[Wittrs] Re: When is "brain talk" really dualism?

  • From: "swmaerske" <SWMirsky@xxxxxxx>
  • To: Wittrs@xxxxxxxxxxxxxxx
  • Date: Wed, 02 Sep 2009 15:49:37 -0000

--- In Wittrs@xxxxxxxxxxxxxxx, "Cayuse" <z.z7@...> wrote:
>
> Stuart wrote:
> > Cayuse wrote:
> >> There is no experiencer of "subjective experience":
> >> 
> >> PI 398: "But when I imagine something, or even actually see objects, 
> >> I have got something which my neighbour has not." - I understand you. 
> >> You want to look about you and say: "At any rate only I have got THIS."
> >>  - What are these words for? They serve no purpose. -
> >
> > This is a reference to the use of ownership terms, ownership concepts. 
> > One cannot reference an experience as if it were a possession. 
> 
> An experience cannot be referenced at all, since there is no "referencer".
> 

That is a declaration, not an argument.

We are speaking here and in the preceding threads and Wittgenstein was speaking 
(writing, actually) in the citations you offer. Words don't speak themselves, 
nor write themselves, except in a Zen sense which is completely different than 
any ordinary use to which Wittgenstein repeatedly called us back!  


> 
> > But think about it: What grammar exists that reflects or enables us to 
> > speak of experience without an experiencer?
> 
> 
> By giving it by a name, experience, we make a 'thing' of it, and consequently 
> also call into existence whatever is not that 'thing' -- the conceived 
> "experiencer" and the relationsip between them, "experiencing". Experience, 
> experiencer, and experiencing arise in mutual relationship and 
> interdependence within "it". Once again we are beguiled by language into 
> squeezing "it" into a category of itself. To name it is to lose it. 
> 


It is a "thing" in language though not to be confused with what we mean by a 
physical thing (though "physical thing" is often the model we have in mind, the 
picture that seems to dominate, when we use the term "thing" -- but there is no 
reason it should, if we actually examine the myriad of linguistic uses -- think 
of the common phrase "that thing you do"). 

We speak and think in language. What "beguiles" us is when we allow an 
inappropriate or irrelevant picture to dominate some use or other, i.e., when 
we take words out of their appropriate contexts and try to use them in an 
inappropriate one.

Think of "certainty". Philosophers for centuries have been obsessed with 
finding something, some claim of knowledge of which they can be certain. 
Without which they have felt we can have no knowledge at all, only supposition. 
But what does that mean?

When we are "certain" we usually mean we have a feeling about something or can 
cite some level of justification within a particular and very limited frame of 
reference to back up what we claim to be certain about. On a witness stand the 
lawyer cross examing me demands "but are you certain?" and I nod yes, believing 
the truth of what I have said about what I've seen.
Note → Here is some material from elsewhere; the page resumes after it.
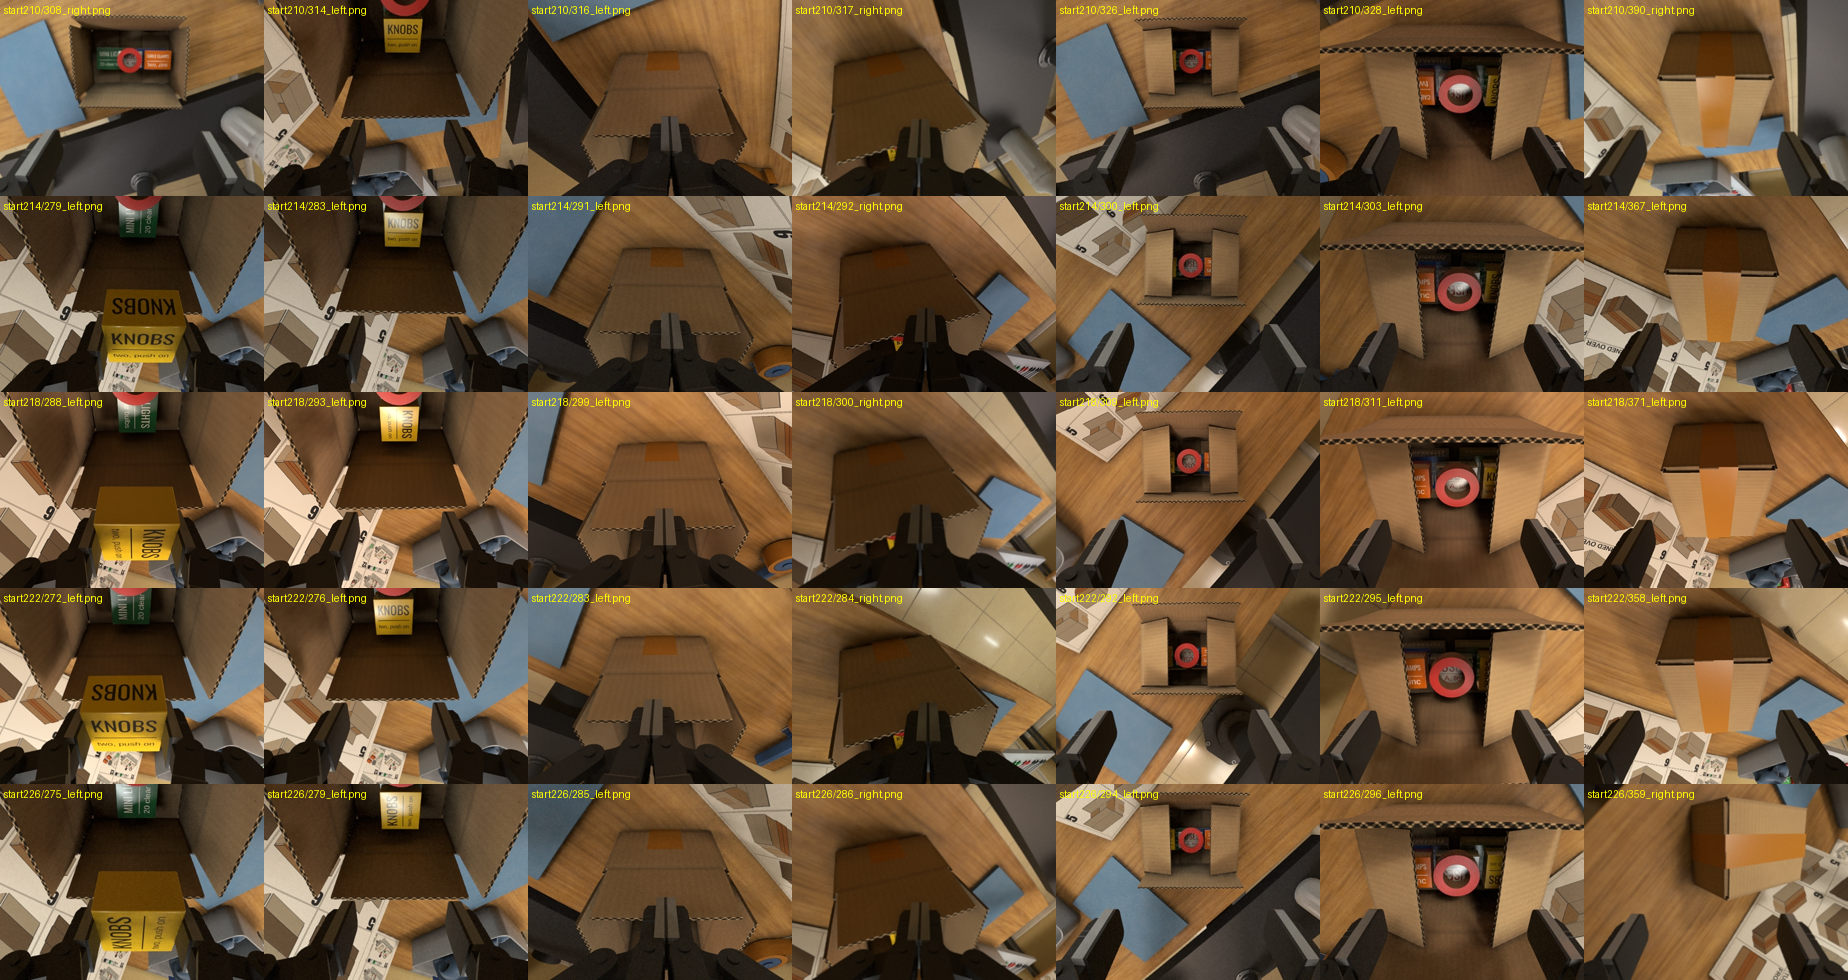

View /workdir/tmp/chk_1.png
But this is not a claim of ultimate certainty. I'm quite aware I could have 
been deceived in some manner, and I'm even willing to agree that I could be 
dreaming even as I answer the question. But THAT isn't what I mean when I 
answer "yes, I'm certain."

Philosophers want to know how can we be sure we know what we think we know? How 
can we guarantee that some claim of knowledge is really that, i.e., that it is 
true? But that isn't what we mean by "certain" in everyday life. We are certain 
about lots of things in lots of different ways. I'm certain I live on the earth 
in the city where I am now sitting, etc. I'm certain I am now typing on my 
keyboard to respond to you. I'm certain the world is round (more or less) and 
not flat. I'm certain that 2 and 2 make 4. All of these "certainties" I have in 
different ways and, in a sense, for different reasons (I would back them up 
differently). But I am certain of them all without expecting that my claim of 
certainty demands some level of apodictic surety that is beyond any possible 
challenge.

What "beguiles" us is when we think that lingusitic uses like such claims of 
certainty require something more, something on a level that enables us to 
forever be able to claim certainty, come what may. But THAT isn't what we mean 
by this term. When we think it is it is only because we've taken language on 
that holiday!       


> 
> > A corpse is not said to have experience because it has ceased to be 
> > animated. 
> > It has lost the capacity of being a subject, the capacity to have 
> > experience.
> 
> Such claims are nonsensical, since "subjective experience" (ugh!) is 
> non-empirical.
>

Again that is a declaration, not an argument, dependent on your insistence on 
substituting one notion of "subjective experience" (the one you are interested 
in and which nothing can be said about) with another (the one I have said again 
and again that I am interested in, about which we both agree there are things 
that can be said). This way will never get us to any kind of mutual 
understanding. We have already agreed to go our separate ways vis a vis these 
uses so applying your usage to my claim simply misses that point all over again.